Floral pigment phenotypes in backcross populations. (A) The backcross to blue population had two distinct phenotypic classes: blue flowers with mostly delphinidin (open circles) and purple flowers with mostly cyanidin (gray circles). Blue flowers are homozygous for blue alleles at Dfr and purple flowers are heterozygous. (B) The backcross to red population had three distinct phenotypic classes: purple flowers with mostly cyanidin (gray circles), pink flowers with intermediate composition (open circles), and red flowers with 80% or more pelargonidin (black circles). Phenotypic classes in this backcross are determined largely by F3′5′h genotype and F3′h expression (fig. 6).

FIG. 5.

Relative efficiency of DFR enzyme from Iochroma cyaneum and Iochroma gesnerioides on precursors of anthocyanidins. DFR activity was assessed on DHK, DHQ, and DHM, the precursors for pelargonidin, cyanidin, and delphinidin, respectively (fig. 1). Relative efficiency is calculated as micromoles substrate converted/ total micromoles converted. Error bars indicate ±1 standard deviation across four replicates. The species differ significantly in relative efficiency on each substrate (MANOVA: I. cyaneum vs. I. gesnerioides, Wilks' λ = 0.005, P < 0.0001; univariate ANOVAs, F = 1128.00, 25.42, 45.60; and P = 0.0001***, 0.002**, 0.0005** for DHK, DHQ, and DHM, respectively).

FIG. 6.

Effects of F3′h expression and F3′5′h deletion in the backcross to red (BCR) population. (A) Relative expression of F3′h across 37 BCR individuals. Expression levels are shown relative to the blue Iochroma cyaneum parent; a value of −1.0 corresponds to 10-fold lower expression of F3′h relative to I. cyaneum. The arrow denotes the cutoff between low expression and high expression corresponding to low and high cyanidin classes in B. (B) F3′h expression versus cyanidin production in 37 BCR individuals. All individuals except one with expression greater than −1.0 produce mostly cyanidin (gray symbols). All individuals with expression lower than −1.0 produce mostly pelargonidin; these are divided into two groups: pink (50–80% pelargonidin, open symbols) and red (>80% pelargonidin, black symbols). (C) Combined effects of the F3′5′h and the inferred T-locus controlling F3′h expression in BCR. The cutoff between high and low F3′h expression follows (A). The average pelargonidin production for each genotypic combination is shown ±1 standard deviation. Black letters (T or F) denote a blue I. cyaneum allele and gray, a red I. gesnerioides allele. BCR individuals that lack a functional copy of F3′5′h (i.e., are homozygous for the red null allele at that locus) and have low F3′h expression (i.e., inferred to be homozygous for red alleles at the T-locus) recover the red parental phenotype (>80% pelargonidin production).

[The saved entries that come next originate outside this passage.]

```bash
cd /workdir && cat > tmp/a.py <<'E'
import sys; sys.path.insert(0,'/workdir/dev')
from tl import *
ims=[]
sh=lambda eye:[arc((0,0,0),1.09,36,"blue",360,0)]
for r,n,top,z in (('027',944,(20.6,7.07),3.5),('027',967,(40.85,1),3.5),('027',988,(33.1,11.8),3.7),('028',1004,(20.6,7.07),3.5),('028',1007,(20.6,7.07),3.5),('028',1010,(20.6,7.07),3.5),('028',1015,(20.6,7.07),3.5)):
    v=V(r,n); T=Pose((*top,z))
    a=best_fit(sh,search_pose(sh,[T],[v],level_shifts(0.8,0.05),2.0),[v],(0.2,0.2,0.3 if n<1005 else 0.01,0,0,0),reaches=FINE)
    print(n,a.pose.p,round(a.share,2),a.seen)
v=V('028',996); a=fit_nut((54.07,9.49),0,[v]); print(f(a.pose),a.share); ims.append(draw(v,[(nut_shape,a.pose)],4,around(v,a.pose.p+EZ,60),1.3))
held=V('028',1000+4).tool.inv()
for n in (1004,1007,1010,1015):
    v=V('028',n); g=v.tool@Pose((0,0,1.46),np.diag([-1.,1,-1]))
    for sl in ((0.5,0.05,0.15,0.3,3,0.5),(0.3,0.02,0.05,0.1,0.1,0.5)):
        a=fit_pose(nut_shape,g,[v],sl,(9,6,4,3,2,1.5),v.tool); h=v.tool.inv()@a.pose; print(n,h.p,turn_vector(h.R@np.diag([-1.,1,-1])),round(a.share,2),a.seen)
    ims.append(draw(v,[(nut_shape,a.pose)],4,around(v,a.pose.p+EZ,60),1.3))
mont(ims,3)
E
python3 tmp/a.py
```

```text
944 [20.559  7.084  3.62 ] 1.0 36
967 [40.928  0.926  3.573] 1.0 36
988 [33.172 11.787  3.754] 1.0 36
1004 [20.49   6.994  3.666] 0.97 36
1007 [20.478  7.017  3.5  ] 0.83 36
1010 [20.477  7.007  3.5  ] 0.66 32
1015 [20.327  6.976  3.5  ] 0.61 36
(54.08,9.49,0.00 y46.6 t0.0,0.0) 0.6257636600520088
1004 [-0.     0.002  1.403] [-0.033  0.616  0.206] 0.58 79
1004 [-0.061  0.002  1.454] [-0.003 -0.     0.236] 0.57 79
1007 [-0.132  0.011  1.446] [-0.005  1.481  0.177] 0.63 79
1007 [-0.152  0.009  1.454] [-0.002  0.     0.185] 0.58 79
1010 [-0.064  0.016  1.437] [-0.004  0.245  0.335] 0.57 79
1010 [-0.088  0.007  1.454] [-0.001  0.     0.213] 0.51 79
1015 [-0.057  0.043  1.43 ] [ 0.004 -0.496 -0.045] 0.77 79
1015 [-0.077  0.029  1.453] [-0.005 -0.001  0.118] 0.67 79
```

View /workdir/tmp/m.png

Each of the four genotypic combinations (e.g., homozygous at both F3′5′h and T) includes individuals that are homozygous and heterozygous at Dfr.

FIG. 7.

Floral phenotypes, backcross genotypes, and pigment variation. (A) Flowers of the parents, the F₁ hybrid, and the backcrosses are shown. The blue backcross has blue and purple phenotypes and the red backcross has purple, pink, and red phenotypes. Genotypes are given for each backcross phenotype at the three associated loci: the T-locus controlling F′3h expression, F3′5′h, and Dfr. Blue alleles at each locus are colored blue and red are red. T-locus genotypes were inferred from F3′h expression levels (fig. 6). Bar graphs show pigment composition for each genotype; D, C, and P are the mean proportions of each class of pigment (delphinidin, cyanidin, and pelargonidin) ±1 standard deviation. For analyses underlying this figure, see supplementary text, Supplementary Material Online. (B) Possible orders of changes to Dfr, F3′5′h, and T in the transition from blue to red flowers. Phenotypes follow the same four groupings observed in the backcrosses (A and fig. 4), blue, purple, pink, and red. The six possible paths are numbered for reference in the text. The two starred phenotypes are inferred from both the crosses and the structure of the pathway (fig. 1), whereas the remaining phenotypes can be inferred from the crosses alone.